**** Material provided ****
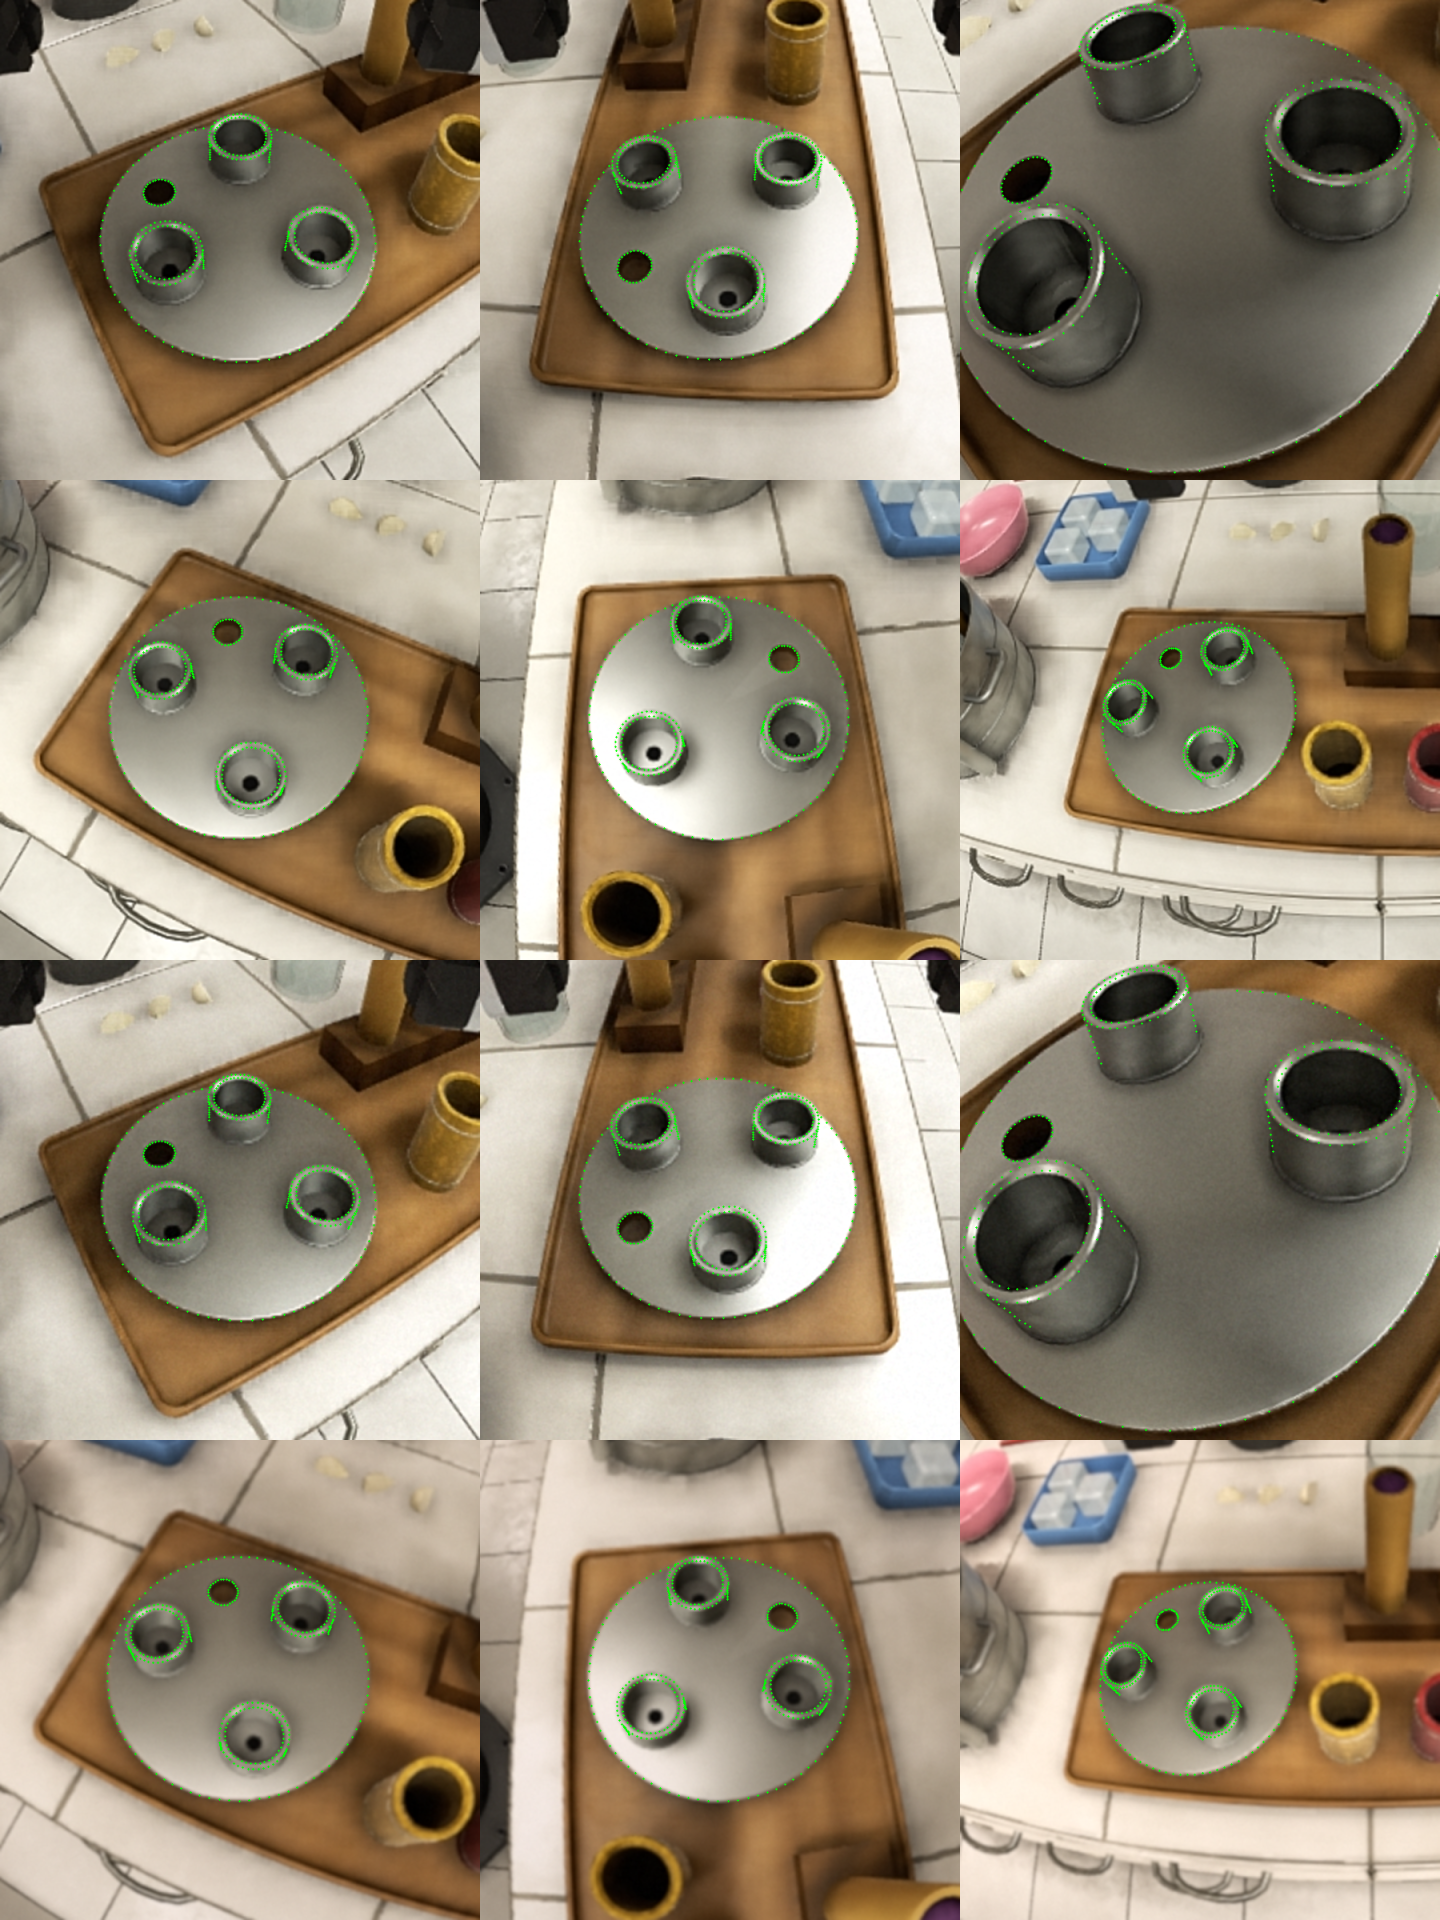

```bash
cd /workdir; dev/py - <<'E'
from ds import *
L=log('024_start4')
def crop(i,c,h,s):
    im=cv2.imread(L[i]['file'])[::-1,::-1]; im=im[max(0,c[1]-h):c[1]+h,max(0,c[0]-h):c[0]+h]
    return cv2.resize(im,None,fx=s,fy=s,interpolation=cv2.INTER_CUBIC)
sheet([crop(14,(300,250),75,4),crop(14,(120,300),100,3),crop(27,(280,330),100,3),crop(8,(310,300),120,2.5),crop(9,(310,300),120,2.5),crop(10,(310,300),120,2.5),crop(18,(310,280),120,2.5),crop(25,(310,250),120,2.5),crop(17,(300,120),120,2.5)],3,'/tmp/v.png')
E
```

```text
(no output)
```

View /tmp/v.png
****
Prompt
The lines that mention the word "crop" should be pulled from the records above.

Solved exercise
def crop(i,c,h,s):
sheet([crop(14,(300,250),75,4),crop(14,(120,300),100,3),crop(27,(280,330),100,3),crop(8,(310,300),120,2.5),crop(9,(310,300),120,2.5),crop(10,(310,300),120,2.5),crop(18,(310,280),120,2.5),crop(25,(310,250),120,2.5),crop(17,(300,120),120,2.5)],3,'/tmp/v.png')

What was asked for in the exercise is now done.